ビギグループのメルローズが展開する大人の女性に向けた婦人服の「リエス」

 1970年代~80年代に人気を誇ったDC(デザイナーズ&キャラクター)ブランドの「ビギ」を擁するビギホールディングスが三井物産とその関連会社のファンドに買収されるというニュースで2018年は幕を開けた。その後も三井物産は米国子会社を通じてオーダーメードスーツブランドに投資。伊藤忠商事は中国系企業となった本間ゴルフに出資し、飲食・コンサルティング業を手掛けるインスタイルがメンズブランド「ダイエットブッチャースリムスキン」を買収するといった報道が続いている。業界のM&A(合併・買収)が加速している。

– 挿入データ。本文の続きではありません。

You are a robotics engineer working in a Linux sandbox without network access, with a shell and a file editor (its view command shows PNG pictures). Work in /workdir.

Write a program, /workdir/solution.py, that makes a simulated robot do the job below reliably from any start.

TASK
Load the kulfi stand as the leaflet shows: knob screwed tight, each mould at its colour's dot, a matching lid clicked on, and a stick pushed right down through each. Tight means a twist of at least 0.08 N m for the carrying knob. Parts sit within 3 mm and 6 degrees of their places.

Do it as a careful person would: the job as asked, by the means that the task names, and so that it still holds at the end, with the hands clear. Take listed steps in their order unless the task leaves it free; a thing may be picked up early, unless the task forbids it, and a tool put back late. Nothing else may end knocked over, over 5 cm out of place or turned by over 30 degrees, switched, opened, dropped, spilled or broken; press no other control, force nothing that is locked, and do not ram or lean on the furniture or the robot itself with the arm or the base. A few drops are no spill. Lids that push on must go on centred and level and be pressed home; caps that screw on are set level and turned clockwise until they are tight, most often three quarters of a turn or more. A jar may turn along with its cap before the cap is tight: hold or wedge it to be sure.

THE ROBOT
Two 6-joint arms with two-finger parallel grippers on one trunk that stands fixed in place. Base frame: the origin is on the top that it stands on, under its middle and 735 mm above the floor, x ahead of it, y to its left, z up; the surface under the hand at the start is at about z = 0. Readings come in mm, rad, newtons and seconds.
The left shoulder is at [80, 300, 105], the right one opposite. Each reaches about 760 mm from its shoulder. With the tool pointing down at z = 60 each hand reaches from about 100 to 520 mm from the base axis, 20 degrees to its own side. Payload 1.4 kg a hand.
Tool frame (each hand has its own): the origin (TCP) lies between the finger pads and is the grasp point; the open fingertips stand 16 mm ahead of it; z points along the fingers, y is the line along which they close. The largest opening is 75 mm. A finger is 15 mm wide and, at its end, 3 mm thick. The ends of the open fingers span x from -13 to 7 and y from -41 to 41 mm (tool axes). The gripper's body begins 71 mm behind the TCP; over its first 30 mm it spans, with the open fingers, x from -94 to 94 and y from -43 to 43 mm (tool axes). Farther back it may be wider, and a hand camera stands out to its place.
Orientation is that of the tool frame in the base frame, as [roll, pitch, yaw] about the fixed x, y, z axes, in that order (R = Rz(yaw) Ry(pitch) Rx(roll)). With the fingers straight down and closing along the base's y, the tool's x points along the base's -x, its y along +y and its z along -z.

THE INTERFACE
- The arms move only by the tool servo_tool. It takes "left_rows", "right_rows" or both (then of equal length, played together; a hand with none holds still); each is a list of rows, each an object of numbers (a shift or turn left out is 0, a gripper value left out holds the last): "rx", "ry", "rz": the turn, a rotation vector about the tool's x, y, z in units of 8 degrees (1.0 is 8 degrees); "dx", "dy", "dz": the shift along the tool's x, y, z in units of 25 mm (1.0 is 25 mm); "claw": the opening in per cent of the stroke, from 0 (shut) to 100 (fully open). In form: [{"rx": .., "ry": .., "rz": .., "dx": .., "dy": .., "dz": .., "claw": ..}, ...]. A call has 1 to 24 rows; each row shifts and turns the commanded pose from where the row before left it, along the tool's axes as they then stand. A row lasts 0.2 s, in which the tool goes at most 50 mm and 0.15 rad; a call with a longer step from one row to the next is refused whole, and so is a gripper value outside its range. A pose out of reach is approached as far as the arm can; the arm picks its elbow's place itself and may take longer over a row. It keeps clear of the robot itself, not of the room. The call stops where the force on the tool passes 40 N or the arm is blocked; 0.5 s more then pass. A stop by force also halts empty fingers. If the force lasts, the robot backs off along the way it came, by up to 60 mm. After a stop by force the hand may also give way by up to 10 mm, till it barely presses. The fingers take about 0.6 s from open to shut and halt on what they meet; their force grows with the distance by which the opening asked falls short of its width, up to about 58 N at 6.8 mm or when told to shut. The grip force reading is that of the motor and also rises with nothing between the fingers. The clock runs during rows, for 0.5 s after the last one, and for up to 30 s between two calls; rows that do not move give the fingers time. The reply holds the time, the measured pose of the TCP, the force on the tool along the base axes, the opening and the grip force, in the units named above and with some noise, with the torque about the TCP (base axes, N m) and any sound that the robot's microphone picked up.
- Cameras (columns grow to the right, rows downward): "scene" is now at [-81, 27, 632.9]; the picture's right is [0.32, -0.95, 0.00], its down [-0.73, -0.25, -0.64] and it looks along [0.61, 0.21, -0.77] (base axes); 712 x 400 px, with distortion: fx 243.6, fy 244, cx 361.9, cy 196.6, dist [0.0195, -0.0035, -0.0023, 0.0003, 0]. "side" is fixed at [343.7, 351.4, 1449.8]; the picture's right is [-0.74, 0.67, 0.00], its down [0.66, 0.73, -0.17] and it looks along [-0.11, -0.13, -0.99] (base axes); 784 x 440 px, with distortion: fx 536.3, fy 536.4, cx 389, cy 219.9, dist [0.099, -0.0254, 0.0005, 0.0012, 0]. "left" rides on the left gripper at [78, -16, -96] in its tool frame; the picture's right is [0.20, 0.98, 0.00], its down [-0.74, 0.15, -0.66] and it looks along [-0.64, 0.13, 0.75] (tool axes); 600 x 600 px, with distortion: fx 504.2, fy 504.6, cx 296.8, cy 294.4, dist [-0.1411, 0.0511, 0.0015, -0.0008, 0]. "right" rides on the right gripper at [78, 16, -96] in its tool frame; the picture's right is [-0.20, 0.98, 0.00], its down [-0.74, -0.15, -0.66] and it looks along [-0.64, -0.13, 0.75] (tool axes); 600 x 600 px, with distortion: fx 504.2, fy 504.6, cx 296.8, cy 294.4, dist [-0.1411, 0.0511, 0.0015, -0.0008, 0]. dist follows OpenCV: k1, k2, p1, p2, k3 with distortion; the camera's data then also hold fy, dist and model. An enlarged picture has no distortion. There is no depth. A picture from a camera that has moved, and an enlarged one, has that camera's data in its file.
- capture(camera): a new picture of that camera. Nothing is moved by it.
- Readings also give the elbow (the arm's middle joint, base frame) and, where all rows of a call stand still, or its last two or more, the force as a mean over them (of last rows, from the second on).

 今回のビギの一件はM&Aが加速している理由を説明するのに分かりやすい。

 ビギは現会長の大楠祐二とデザイナーの稲葉賀恵、後にワールドに移った菊池武夫の3氏が1970年に創業した。

「ザラ」が日本に上陸した際にスペインのインディテックス社と合弁でザラジャパンを設立(97年)し、日本進出を支援したこともある。

 ただし大楠氏も70歳代半ばとなっており、アパレル製品のOEM(生産委託)やブランドライセンスを通じて30年以上の取引がある三井物産と組むことがベストと判断したようだ。

 三井物産は今後ビギの企画・販売プラットフォームの機能を強化し、単一ブランドごとの事業展開に加え、ブランドポートフォリオの形成を目指す。

 また三井住友銀行などと共同出資するファンド会社・MSD企業投資の投資事業力と三井物産のブランドマーケティング力やグローバルなネットワークをフル活用し、新たなブランドの導入、EC(電子商取引)や海外展開など成長市場に向けた戦略的な販路強化をしていく。

成長のための機能の補完や事業継承がM&A増加の背景

 ファストファッションが定着し、EC専業ブランドも登場する中で、企画力のみならず素材調達から生産、物流、店頭までのサプライチェーンを構築し、競争力のある商品を提供することが生き残りには不可欠な時代だ。またECや今後到来する超デジタル化時代への対応にも投資が必要となってくる。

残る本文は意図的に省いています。